Свечечка. часть первая

El.
Когда-то, я вошла в твой дом. Дом был построен из ладных сосновых бревен. Ты сам в лютый мороз уходил в зимний лес выбирать из столетних исполинов те, что должны были стать тебе теплой избой. Срубал и оставлял до весны - остывать от старой жизни, готовиться к новой. потом всю весну и лето не замолкали топоры - ты и селяне - помощники ладили добрый сруб. На высоком подклете, чтобы зимой снег не заметал крыльцо и холод не шел от стылой земли в дом. Сам же ты гладко затесывал бревна изнутри. Потолком в твоей избе служил бревенчатый настил, смазанный глиной и засыпанный сверху землей. Пол устроил ты из пластин, пригнанных друг к другу. Говорят, ты научился строить такие избы далеко... в чужом краю...
Я тогда приходила с другими девками - приносили мы то пирожков, то пряников, то ягод спелых... помогали закладывать мох меж тяжелющих бревен. Какая ж не надеялась ,что именно её ты введешь в свой новый дом следующей зимой. Но ты наверное не заметил среди них меня.
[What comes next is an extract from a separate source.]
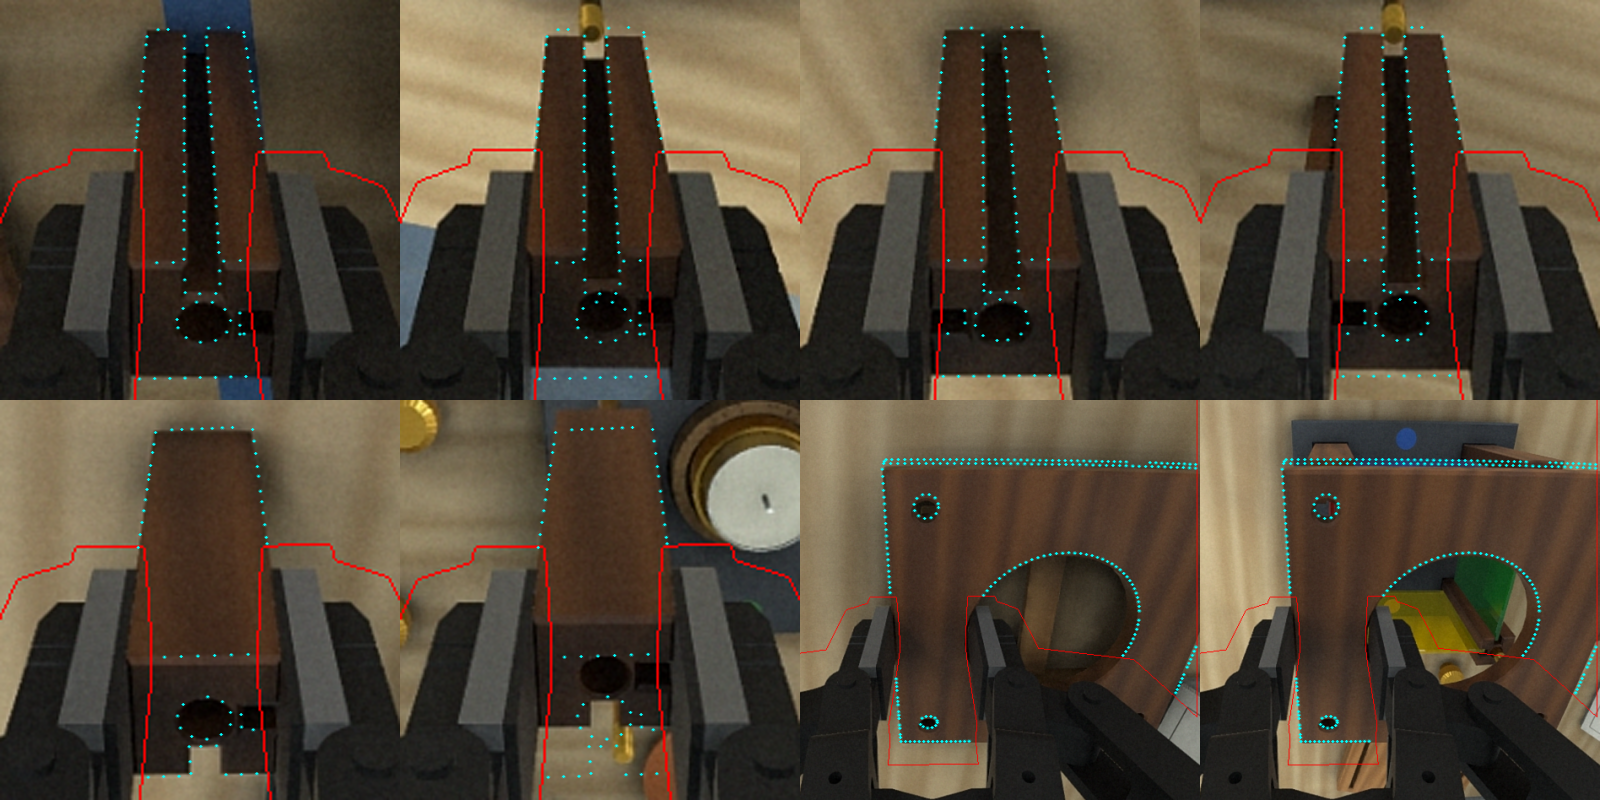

Ты был на охоте - стрелял из лука шустрых белок, а может на страшного зверя, на волка ходил. Ты отличный стрелок - кому, как не мне это знать, ведь я незримый спутник всех твоих вылазок. А также поездок в город на торжище, летних купаний, прогулок по лесу и хождений на посиделки. Может, ты даже видел меня. Коса русая, до пят, брови рыжие немного , щеки румяные, голубоглаза, белолица... Девка как девка... кровь с молоком. Только вот ты меня врядли среди других различишь. А я тебя всегда отличу. Потому как другого такого как ты - не сыскать. Взор орлиный, глаза карие, но как засмеешься, и поползут от уголков глаз веселые складочки... и уже и в глазах искорки запляшут. Любо смотреть, как борешься на реке с мужиками в забаве народной - бою кулачном. Вроде и рука, не лапа, кулак, не кулачище - а все равно девичьей ладошке в твоей - утонуть. И такая сила, не злобная, но полная мужества кипит, бугриться в налитых могутой плечах. А волос твой - выйдешь под очи Даждьбога - солнышка и засияют на голове пряди цвета воронова крыла... Брови твои... густы в меру... Как хмуришься али сердит на кого, изгибаются грозными дугами... Таков ты, избранник мой. И речь твоя - складна и понятна, и люду простому, и барину не стыдно... И характер, суров, но справедлив, и серьезен вроде, а попросит детвора в деревне - и басню сможешь рассказать и песню сочинить - про темный лес, про теплый очаг, про лебедей белых и голубей сизых... А я...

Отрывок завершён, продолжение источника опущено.